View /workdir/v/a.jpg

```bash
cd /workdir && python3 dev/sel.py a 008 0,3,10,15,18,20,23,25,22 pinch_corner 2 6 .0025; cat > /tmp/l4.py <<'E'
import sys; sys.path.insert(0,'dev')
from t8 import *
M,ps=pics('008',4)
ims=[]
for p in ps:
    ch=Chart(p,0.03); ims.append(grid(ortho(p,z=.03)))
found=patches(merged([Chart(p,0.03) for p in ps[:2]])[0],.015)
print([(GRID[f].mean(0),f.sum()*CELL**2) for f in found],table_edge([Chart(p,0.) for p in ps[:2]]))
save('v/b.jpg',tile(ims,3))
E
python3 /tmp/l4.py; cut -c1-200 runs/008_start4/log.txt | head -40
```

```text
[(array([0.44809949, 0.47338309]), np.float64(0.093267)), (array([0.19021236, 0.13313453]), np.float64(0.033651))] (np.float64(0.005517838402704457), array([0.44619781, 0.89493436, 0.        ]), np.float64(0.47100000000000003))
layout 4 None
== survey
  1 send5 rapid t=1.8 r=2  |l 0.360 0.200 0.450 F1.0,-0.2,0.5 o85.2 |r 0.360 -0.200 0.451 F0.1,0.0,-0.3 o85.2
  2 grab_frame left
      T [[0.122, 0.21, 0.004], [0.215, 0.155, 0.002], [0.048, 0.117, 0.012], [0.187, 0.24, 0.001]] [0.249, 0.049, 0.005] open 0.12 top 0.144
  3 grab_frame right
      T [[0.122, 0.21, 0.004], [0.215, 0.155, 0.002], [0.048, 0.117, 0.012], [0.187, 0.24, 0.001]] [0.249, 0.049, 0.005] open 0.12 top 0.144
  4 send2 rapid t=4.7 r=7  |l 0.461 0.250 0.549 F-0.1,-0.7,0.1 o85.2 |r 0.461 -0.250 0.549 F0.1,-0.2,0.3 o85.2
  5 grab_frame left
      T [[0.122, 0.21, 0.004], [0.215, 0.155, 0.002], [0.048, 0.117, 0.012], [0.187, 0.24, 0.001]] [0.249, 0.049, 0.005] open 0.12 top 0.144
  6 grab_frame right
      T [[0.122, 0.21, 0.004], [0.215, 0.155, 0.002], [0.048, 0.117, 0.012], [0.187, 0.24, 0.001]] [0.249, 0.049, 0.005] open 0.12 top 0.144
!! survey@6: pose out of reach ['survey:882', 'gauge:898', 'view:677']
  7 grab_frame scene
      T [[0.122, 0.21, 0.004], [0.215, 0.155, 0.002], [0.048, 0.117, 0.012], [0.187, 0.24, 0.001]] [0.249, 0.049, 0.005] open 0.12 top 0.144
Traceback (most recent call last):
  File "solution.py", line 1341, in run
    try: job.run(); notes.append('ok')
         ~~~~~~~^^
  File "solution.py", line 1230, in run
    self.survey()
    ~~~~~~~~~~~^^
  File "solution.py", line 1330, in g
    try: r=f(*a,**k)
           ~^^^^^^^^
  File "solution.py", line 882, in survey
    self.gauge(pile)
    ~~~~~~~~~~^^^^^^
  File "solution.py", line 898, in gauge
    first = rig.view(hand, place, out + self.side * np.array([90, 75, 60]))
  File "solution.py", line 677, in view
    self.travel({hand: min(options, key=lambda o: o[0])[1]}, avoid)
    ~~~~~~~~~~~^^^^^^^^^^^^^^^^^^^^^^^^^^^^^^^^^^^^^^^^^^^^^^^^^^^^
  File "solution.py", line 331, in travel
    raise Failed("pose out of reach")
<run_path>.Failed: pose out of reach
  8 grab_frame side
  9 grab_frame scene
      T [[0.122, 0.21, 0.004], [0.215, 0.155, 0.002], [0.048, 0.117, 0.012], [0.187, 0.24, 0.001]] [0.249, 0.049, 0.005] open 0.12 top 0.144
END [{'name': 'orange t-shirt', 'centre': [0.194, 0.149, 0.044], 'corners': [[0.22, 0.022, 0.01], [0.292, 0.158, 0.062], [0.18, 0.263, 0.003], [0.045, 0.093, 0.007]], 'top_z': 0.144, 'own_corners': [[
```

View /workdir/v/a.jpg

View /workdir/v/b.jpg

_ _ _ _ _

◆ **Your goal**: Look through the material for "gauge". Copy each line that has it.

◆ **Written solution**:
!! survey@6: pose out of reach ['survey:882', 'gauge:898', 'view:677']
    self.gauge(pile)
  File "solution.py", line 898, in gauge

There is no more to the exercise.